Guillaume Nicoulaud Profile picture
Apr 9 41 tweets 6 min read Read on X
En 2004, après presque trois décennies de croissance explosive, Microsoft était déjà une énorme entreprise très rentable, régulièrement accusée d’abuser de sa position dominante.

Un #Thread Image
Il faut dire que sur les systèmes d’exploitation, par exemple, la firme de Bill Gates s’adjugeait une part de marché de presque 95% — le reste étant partagé à peu près à parts égales entre Linux et MacOS.
Bref, Microsoft était un monstre qui avait déjà énormément grossi et qui, du coup, commençait à avoir du mal à trouver de nouveaux projets d’investissement à moins de changer radicalement de métier.
C’est donc logiquement à cette époque que Microsoft a commencé à faire quelque chose de complètement nouveau pour eux : payer des dividendes à leurs actionnaires (le premier tombe le 19 février 2003).
Sauf que voilà : ça ne suffit pas à dégonfler l’énorme pile de cash qui se développe au bilan. Le 30 juin 2004, pour vous donner une idée, il y en a pour plus de $60 milliards de dollars et 65.6% du total de bilan.
Or ça, du point de vue des actionnaires, ça ne va pas du tout : ils ont acheté des actions, pas un machin qui est en train de se transformer en gigantesque Livret A. Placer du cash, ils savent le faire tout seul.
Et donc ça râle sec : à moins que la direction ait un gros projet d’investissement intelligent à leur présenter, ils veulent qu’on leur rende le cash pour le réinvestir ailleurs, là où ça servira à quelque chose.
D’où le méga-dividende du 15 novembre 2004 : $3.08 par action — c’est-à-dire $3 de plus qu’un dividende normal — ce qui, au total, fait quelque chose comme $32 milliards (une bonne moitié de la pile de cash).
<technique>
La date du dividende, c’est la « ex-dividend date » — date à laquelle vous devez *déjà* être actionnaire pour avoir droit au dividende. Le 15/11/2004 étant un lundi, vous aviez jusqu’au vendredi 12 en clôture pour acheter.
<technique>
Bref, si vous cherchiez un exemple de gros dividende, celui qu’a payé Microsoft le 15 novembre 2004 se pose là — ce qui me permet fort opportunément d’illustrer un point important.

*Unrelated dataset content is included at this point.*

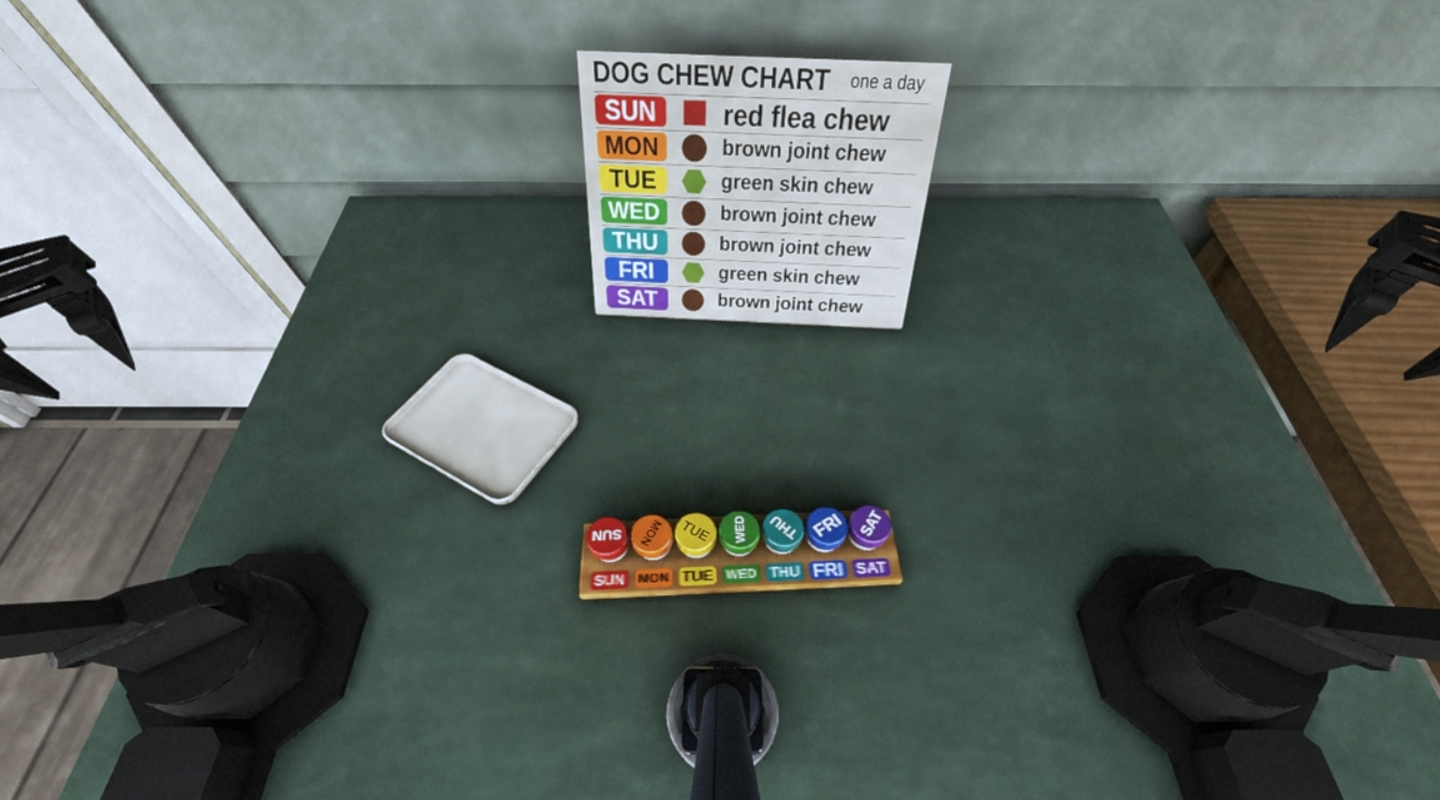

Le vendredi 12 novembre à la clôture, l’action Microsoft se négociait $29.97. Le week-end est passé puis, à l’ouverture du marché le lundi 15 novembre, elle ne valait plus que $27.34 — $2.63 de moins (-8.8%).
L’observateur non-averti en conclura que les actionnaires de Microsoft ont perdu pas mal d’argent pendant le week-end mais il se trompe puisque, vous l’avez compris, ils ont tous touché $3.08 de dividende par action.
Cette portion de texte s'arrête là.